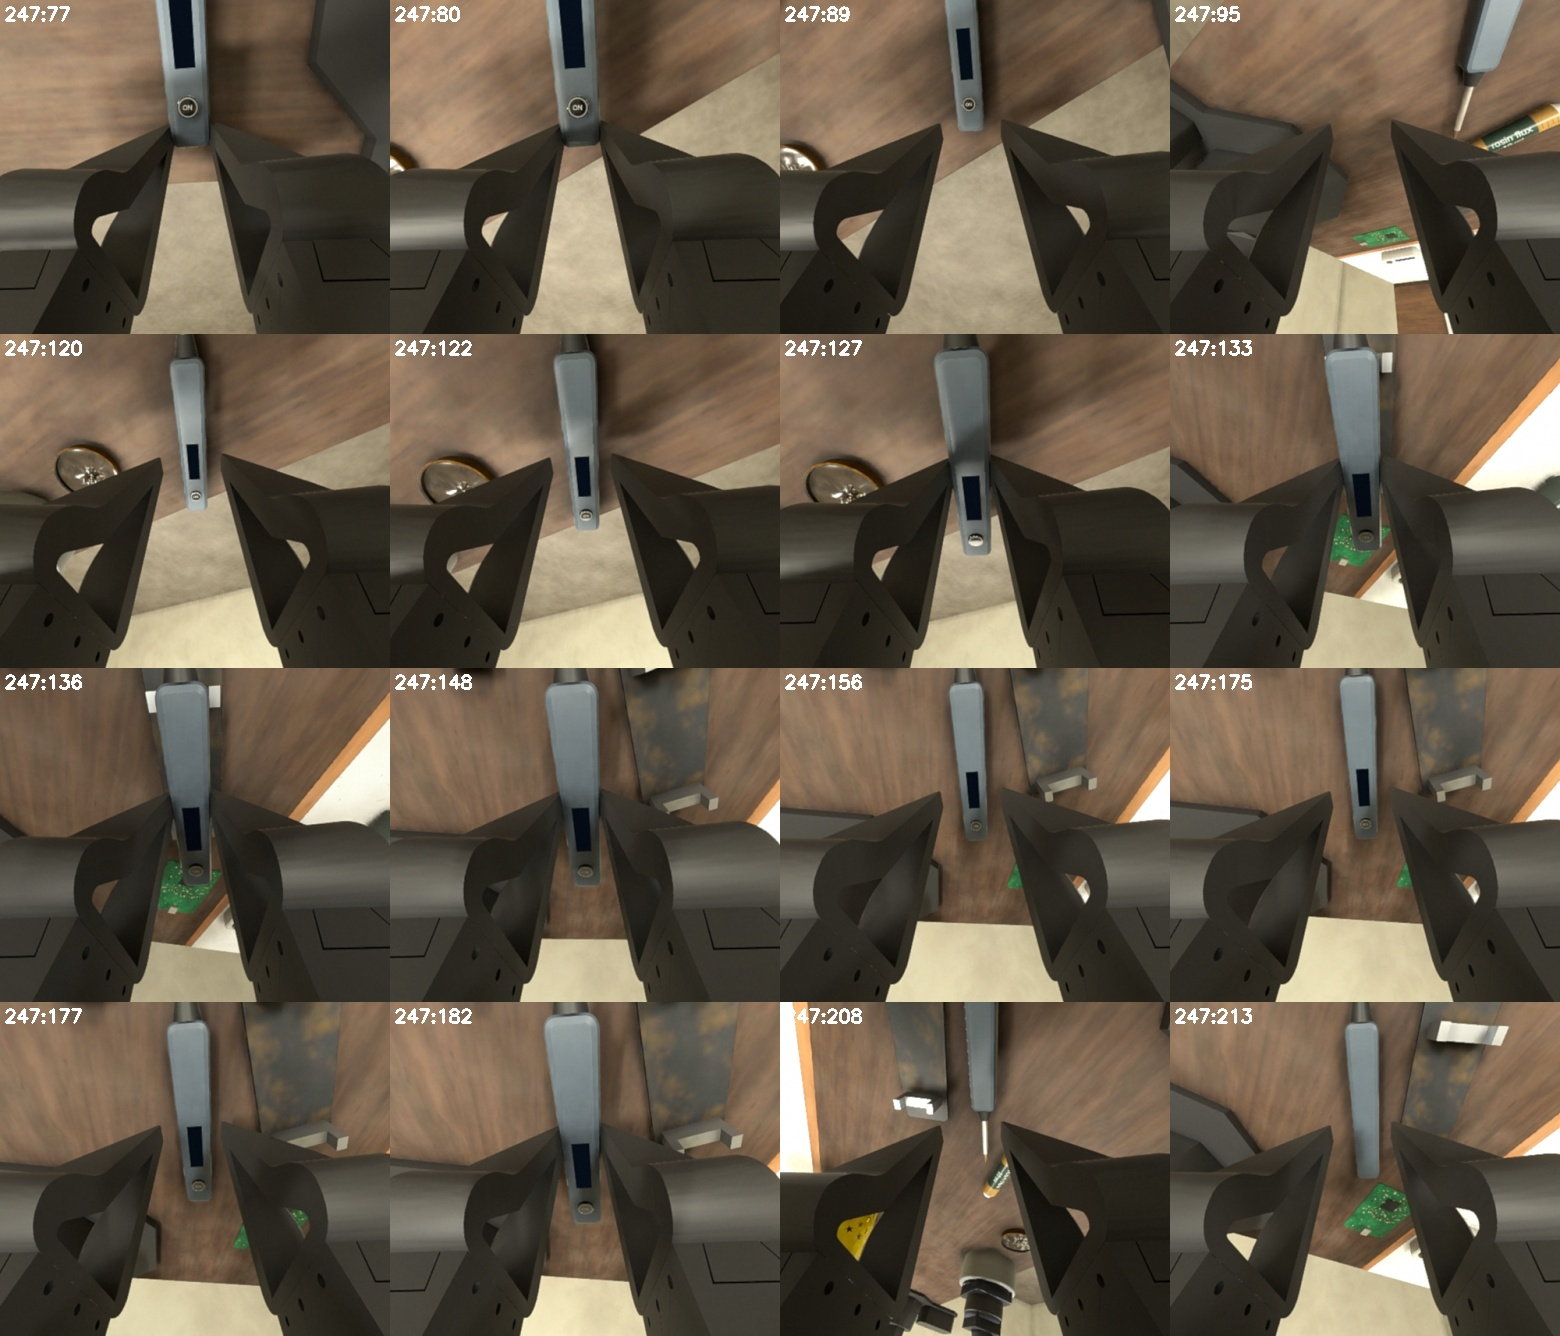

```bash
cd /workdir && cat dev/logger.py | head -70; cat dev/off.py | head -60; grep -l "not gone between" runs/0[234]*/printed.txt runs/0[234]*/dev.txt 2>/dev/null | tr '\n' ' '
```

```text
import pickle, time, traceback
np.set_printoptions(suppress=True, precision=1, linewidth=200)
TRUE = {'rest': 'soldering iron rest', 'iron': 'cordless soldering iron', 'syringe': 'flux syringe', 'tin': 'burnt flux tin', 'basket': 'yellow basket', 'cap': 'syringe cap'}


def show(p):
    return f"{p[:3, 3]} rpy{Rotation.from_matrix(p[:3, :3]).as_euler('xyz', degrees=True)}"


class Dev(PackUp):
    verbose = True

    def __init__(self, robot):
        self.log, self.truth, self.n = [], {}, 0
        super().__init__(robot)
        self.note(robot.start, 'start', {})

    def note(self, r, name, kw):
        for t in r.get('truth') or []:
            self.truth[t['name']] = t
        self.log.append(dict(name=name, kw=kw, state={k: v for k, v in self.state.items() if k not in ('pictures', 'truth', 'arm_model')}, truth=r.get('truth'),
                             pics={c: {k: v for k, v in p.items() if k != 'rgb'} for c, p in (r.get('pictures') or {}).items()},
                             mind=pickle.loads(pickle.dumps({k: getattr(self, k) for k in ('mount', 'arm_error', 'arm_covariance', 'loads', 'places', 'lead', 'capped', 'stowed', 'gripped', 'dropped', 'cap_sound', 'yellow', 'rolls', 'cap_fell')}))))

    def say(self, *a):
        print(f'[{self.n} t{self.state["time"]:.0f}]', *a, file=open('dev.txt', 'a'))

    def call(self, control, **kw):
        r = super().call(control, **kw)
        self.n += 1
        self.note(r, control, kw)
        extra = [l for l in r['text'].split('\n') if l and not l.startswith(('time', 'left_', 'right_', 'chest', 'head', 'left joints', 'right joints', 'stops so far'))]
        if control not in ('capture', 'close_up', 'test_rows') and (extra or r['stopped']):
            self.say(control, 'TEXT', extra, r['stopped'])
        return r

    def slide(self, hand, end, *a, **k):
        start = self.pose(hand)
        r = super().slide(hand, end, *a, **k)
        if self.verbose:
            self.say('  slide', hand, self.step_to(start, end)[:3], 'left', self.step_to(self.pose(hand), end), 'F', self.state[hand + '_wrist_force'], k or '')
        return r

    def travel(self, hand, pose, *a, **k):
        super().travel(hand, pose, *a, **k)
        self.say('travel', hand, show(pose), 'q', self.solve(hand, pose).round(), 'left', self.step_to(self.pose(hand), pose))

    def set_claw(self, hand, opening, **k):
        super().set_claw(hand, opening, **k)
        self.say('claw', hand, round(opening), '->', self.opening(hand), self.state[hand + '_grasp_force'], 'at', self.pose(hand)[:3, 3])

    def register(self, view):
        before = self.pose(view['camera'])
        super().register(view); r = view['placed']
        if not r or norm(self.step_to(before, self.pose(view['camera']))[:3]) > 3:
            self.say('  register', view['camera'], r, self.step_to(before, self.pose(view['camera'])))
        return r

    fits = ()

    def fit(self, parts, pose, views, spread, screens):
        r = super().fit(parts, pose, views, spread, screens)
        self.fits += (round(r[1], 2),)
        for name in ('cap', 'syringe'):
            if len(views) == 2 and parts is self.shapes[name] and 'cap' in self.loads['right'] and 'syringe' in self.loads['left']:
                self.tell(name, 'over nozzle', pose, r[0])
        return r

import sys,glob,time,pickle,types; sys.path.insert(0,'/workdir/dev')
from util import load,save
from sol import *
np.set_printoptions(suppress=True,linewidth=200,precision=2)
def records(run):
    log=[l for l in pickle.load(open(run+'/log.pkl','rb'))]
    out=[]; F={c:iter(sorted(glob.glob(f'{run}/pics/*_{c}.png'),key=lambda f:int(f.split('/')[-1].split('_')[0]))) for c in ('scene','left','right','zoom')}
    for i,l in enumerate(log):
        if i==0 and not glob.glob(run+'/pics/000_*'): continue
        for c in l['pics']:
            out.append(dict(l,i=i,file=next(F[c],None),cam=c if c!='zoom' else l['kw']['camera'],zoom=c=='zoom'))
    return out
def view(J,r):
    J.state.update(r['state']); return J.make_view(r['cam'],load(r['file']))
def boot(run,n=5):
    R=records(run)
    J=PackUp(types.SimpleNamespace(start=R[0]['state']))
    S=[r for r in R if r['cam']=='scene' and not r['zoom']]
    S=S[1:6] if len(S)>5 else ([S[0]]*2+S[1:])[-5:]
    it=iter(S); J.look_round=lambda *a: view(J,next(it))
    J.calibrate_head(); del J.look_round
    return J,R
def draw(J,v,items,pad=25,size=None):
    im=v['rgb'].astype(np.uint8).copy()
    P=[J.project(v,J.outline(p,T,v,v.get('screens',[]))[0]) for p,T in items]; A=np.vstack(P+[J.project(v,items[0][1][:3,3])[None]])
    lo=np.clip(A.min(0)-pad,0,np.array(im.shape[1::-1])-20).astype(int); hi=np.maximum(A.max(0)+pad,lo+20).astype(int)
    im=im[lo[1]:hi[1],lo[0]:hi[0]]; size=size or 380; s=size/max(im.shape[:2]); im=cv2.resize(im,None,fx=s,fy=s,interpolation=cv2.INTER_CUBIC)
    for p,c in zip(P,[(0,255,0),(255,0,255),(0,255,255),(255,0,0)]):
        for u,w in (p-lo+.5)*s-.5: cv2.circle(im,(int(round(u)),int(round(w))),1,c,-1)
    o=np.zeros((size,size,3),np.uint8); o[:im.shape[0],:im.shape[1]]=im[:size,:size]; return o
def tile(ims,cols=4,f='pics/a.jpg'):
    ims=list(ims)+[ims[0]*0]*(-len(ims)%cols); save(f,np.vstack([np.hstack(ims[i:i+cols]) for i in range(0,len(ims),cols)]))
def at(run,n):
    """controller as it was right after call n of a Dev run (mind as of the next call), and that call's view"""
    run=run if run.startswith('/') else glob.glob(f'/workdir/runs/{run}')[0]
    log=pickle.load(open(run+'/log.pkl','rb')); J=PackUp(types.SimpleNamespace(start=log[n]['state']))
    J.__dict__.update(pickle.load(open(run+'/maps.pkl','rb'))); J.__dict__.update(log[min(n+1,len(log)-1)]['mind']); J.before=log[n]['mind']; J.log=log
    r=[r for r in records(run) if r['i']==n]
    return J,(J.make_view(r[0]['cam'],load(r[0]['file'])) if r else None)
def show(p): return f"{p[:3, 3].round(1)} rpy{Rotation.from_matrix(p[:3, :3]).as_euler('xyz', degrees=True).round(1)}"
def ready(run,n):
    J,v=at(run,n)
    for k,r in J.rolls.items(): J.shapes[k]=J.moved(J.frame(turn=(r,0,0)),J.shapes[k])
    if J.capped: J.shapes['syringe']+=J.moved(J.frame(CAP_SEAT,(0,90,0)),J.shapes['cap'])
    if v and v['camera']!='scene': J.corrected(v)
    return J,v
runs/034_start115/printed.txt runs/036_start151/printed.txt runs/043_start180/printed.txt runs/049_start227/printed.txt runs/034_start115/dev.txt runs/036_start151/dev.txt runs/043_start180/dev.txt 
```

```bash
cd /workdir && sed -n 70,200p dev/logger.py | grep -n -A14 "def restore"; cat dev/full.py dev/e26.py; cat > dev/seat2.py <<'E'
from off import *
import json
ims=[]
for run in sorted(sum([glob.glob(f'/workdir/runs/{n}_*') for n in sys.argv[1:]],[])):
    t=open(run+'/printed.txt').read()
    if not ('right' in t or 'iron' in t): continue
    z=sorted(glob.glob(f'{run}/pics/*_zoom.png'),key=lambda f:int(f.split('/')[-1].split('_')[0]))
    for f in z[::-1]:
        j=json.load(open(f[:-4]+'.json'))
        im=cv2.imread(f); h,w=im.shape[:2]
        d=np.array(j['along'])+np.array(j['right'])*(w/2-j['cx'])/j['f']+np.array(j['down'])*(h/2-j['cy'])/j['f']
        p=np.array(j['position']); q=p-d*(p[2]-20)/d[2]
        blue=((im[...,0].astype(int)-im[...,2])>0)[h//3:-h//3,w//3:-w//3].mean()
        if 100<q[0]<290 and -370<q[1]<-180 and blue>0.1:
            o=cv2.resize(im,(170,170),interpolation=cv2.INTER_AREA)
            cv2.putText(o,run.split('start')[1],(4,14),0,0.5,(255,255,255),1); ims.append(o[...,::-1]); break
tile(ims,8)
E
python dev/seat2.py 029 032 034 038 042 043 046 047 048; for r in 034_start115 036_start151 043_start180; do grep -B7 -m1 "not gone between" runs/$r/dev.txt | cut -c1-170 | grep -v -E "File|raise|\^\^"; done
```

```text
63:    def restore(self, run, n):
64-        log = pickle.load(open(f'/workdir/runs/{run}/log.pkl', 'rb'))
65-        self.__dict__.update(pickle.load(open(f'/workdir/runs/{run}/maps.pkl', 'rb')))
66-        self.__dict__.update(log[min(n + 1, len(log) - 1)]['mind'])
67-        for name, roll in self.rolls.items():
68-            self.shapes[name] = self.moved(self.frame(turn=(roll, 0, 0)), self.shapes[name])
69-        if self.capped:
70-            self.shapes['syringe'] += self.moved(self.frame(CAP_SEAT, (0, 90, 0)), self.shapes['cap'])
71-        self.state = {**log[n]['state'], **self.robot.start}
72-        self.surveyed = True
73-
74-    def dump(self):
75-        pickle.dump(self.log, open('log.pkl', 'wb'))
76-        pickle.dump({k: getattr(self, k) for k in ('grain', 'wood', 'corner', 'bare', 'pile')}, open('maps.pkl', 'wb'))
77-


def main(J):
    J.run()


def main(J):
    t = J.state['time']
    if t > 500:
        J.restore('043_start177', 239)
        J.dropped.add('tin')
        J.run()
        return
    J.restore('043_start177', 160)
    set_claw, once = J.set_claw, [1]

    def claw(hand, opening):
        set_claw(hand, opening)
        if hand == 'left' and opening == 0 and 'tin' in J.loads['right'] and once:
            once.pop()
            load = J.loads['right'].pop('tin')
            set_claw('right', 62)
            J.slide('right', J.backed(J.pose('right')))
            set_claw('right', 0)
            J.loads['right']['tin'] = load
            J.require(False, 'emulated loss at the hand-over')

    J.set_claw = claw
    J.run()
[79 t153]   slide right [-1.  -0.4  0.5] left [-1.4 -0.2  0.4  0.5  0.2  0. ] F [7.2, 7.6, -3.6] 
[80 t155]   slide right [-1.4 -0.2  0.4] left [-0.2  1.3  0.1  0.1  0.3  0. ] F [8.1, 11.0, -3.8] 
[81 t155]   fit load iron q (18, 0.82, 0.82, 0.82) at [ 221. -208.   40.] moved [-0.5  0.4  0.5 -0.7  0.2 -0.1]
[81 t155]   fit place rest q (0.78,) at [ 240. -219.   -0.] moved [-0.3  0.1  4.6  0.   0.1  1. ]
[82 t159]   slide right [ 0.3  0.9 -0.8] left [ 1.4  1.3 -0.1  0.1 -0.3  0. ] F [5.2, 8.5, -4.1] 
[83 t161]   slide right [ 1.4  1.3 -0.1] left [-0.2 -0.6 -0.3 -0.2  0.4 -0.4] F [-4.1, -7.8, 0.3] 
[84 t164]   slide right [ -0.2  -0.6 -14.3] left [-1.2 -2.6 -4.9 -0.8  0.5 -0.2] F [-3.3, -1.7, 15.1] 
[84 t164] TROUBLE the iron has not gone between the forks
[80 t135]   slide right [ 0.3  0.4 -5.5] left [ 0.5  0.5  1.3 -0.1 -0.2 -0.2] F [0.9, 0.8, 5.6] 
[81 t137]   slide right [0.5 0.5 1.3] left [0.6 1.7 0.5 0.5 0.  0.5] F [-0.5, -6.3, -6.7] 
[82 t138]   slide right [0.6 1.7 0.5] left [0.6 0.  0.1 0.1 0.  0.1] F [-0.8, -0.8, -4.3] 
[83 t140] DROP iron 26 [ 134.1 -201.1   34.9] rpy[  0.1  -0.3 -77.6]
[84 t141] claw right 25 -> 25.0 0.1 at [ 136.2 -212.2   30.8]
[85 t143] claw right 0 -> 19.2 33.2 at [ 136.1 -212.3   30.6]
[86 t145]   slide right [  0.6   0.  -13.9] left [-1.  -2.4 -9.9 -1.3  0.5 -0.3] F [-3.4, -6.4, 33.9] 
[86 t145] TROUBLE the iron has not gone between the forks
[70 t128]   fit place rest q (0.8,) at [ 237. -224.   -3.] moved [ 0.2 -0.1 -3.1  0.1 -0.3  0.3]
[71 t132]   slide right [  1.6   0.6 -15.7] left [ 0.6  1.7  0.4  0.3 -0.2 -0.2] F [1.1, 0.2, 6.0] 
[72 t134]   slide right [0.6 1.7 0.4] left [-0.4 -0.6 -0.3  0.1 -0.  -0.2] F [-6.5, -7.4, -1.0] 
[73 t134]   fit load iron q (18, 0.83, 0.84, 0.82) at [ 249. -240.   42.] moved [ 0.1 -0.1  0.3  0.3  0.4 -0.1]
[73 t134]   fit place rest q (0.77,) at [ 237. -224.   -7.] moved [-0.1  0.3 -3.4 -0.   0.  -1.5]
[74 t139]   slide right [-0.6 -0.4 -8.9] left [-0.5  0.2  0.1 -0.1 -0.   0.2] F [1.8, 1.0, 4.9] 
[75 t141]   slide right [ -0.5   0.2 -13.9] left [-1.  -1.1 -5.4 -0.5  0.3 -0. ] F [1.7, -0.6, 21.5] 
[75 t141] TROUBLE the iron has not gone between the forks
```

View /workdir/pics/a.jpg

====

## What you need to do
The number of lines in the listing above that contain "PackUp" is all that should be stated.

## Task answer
3